La democracia intolerante

¿cómo llegamos a esto? En unos cuantos meses, el que Donald Trump alcance la Presidencia de Estados Unidos ha pasado de ser una especulación ridícula a una posibilidad terrorífica. ¿Cómo un hombre con tan poca experiencia política y un desprecio tan evidente por los hechos podría acercarse tanto a ocupar la Casa Blanca?

Andrew Sullivan argumentó hace poco que cabe culpar del ascenso de Trump a un “exceso de democracia”, pues el antiintelectualismo de la extrema derecha y el antielitismo de la extrema izquierda han empujado a los costados al “establishment” político, y la Internet ha servido de amplificador de la influencia de los enfadados y los ignorantes. Ya no importan la sustancia ni la ideología, sino la disposición a dar voz a las quejas más desagradables de la gente, habilidad en la que Trump destaca. Michael Lind argumenta que el verdadero culpable es “la falta de democracia”, señalando que a Trump le ha ido mejor entre los votantes que creen que “la gente como yo no tiene paño que cortar”. Y existe una razón por la que cada vez más votantes se sienten así. Hoy los tecnócratas toman algunas de las decisiones políticas más importantes. Incluso en áreas donde todavía los representantes electos toman decisiones, raramente reflejan las preferencias de los ciudadanos. La creciente crisis de la democracia liberal ha reforzado a los populistas de extrema derecha en toda Europa. En las últimas décadas, a medida que se han estancado los estándares de vida de los ciudadanos comunes y corrientes, ha aumentado la rabia contra la institucionalidad política. Como resultado, la democracia liberal se está bifurcando, dando origen a dos nuevas formas: la “democracia intolerante” o democracia sin derechos, y el “liberalismo no democrático”, o derechos sin democracia.
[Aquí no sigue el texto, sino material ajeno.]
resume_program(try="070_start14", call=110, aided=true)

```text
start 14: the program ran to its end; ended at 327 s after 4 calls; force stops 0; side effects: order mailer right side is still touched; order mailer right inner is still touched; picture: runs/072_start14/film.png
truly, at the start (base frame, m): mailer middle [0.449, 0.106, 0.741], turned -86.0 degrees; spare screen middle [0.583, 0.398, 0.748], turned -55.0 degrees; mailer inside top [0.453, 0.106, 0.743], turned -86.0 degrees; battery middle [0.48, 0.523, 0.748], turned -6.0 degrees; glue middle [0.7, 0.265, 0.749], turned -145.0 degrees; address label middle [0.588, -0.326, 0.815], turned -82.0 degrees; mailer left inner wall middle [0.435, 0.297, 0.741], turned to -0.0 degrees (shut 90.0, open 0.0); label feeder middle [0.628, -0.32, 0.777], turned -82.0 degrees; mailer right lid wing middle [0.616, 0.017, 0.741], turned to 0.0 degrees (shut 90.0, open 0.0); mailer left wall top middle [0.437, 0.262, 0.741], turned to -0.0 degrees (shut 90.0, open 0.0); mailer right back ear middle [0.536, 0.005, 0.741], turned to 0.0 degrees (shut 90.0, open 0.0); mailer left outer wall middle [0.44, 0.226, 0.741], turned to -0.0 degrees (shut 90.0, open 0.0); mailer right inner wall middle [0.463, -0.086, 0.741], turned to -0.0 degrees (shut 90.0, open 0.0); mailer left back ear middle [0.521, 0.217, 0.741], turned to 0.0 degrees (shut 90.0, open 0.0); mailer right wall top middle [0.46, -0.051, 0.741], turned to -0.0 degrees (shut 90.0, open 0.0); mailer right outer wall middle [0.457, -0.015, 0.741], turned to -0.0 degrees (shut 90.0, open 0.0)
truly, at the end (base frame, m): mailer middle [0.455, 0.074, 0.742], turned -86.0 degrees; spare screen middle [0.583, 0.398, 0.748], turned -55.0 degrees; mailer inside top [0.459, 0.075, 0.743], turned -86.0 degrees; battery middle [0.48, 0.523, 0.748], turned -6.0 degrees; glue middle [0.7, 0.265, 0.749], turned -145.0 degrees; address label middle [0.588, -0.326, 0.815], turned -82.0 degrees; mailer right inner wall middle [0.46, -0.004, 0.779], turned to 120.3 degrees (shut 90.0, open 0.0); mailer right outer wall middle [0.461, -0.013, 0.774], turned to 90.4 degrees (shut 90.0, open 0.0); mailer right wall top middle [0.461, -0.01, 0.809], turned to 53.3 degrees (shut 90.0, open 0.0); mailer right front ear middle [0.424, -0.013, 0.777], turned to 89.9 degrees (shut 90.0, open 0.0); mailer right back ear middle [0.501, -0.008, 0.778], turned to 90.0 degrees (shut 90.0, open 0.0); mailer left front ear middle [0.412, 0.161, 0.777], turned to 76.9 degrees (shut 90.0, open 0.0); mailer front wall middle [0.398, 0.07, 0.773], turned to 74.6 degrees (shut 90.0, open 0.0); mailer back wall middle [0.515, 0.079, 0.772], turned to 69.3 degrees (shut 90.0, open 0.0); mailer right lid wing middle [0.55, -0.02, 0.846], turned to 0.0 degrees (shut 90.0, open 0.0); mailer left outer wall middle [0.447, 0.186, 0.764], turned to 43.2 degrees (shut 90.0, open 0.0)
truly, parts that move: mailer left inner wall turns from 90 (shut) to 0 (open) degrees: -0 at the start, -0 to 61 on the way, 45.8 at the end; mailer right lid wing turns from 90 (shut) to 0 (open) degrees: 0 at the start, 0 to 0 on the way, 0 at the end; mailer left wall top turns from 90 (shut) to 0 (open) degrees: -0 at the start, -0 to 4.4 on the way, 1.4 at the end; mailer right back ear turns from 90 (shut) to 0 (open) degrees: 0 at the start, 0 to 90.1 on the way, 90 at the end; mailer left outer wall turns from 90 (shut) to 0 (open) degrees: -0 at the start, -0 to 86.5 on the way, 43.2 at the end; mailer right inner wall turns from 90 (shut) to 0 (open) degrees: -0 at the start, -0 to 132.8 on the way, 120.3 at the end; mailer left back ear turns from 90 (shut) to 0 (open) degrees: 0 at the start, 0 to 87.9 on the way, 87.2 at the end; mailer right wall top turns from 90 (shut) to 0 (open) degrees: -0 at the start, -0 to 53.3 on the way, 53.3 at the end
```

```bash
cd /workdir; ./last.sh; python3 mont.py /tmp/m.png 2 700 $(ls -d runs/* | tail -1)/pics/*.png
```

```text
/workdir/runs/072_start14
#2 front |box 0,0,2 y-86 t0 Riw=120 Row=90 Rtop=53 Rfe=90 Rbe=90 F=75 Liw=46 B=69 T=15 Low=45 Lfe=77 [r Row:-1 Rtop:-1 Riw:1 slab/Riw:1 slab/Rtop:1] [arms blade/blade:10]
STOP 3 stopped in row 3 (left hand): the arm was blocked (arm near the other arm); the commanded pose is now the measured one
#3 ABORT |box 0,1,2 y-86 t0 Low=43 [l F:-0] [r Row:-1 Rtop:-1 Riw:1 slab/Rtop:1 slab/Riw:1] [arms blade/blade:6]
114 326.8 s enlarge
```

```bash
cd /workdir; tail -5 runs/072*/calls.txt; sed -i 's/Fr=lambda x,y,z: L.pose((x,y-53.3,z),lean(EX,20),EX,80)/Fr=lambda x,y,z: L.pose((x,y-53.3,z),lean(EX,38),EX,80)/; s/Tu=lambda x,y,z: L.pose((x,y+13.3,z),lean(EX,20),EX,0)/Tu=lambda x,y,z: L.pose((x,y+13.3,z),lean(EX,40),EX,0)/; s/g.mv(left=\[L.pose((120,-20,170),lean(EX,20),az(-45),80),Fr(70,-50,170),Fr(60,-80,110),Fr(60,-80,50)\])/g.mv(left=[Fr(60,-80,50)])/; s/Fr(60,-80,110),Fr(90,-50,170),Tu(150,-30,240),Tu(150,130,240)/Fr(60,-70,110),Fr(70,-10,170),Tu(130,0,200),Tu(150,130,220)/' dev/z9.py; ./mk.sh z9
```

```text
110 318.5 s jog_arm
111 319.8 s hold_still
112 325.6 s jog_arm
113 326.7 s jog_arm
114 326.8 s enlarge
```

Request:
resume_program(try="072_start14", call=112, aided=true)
Las presiones de la globalización han atenuado las diferencias ideológicas entre los partidos de centroizquierda y centroderecha, y los ciudadanos de ambos lados del Atlántico sienten que ya no son los dueños de su destino político. Viven en un régimen liberal pero no democrático, un sistema que respeta la mayor parte de sus derechos pero hace caso omiso, una y otra vez, de sus preferencias políticas. Los votantes, sintiéndose abandonados por un sistema político que no les da respuesta, se dirigen en masa a los populistas que dicen encarnar la verdadera voz del pueblo. Como Trump, prometen hacer a un lado los obstáculos institucionales que se interponen a la voluntad colectiva, pero su retórica envenenada debería dejar pocas dudas sobre sus verdaderas metas: restringir los derechos individuales, en especial los de los colectivos. Todavía queda alguna esperanza de poder evitar la desintegración de nuestros sistemas políticos en una democracia intolerante o un liberalismo no democrático. Tal vez la principal prioridad de corto plazo sea poner en práctica políticas económicas que apunten a elevar los estándares de vida de los ciudadanos comunes y corrientes, suavizando con ello la rabia generalizada hacia el sistema político. También sería sensato probar nuevas formas de participación política.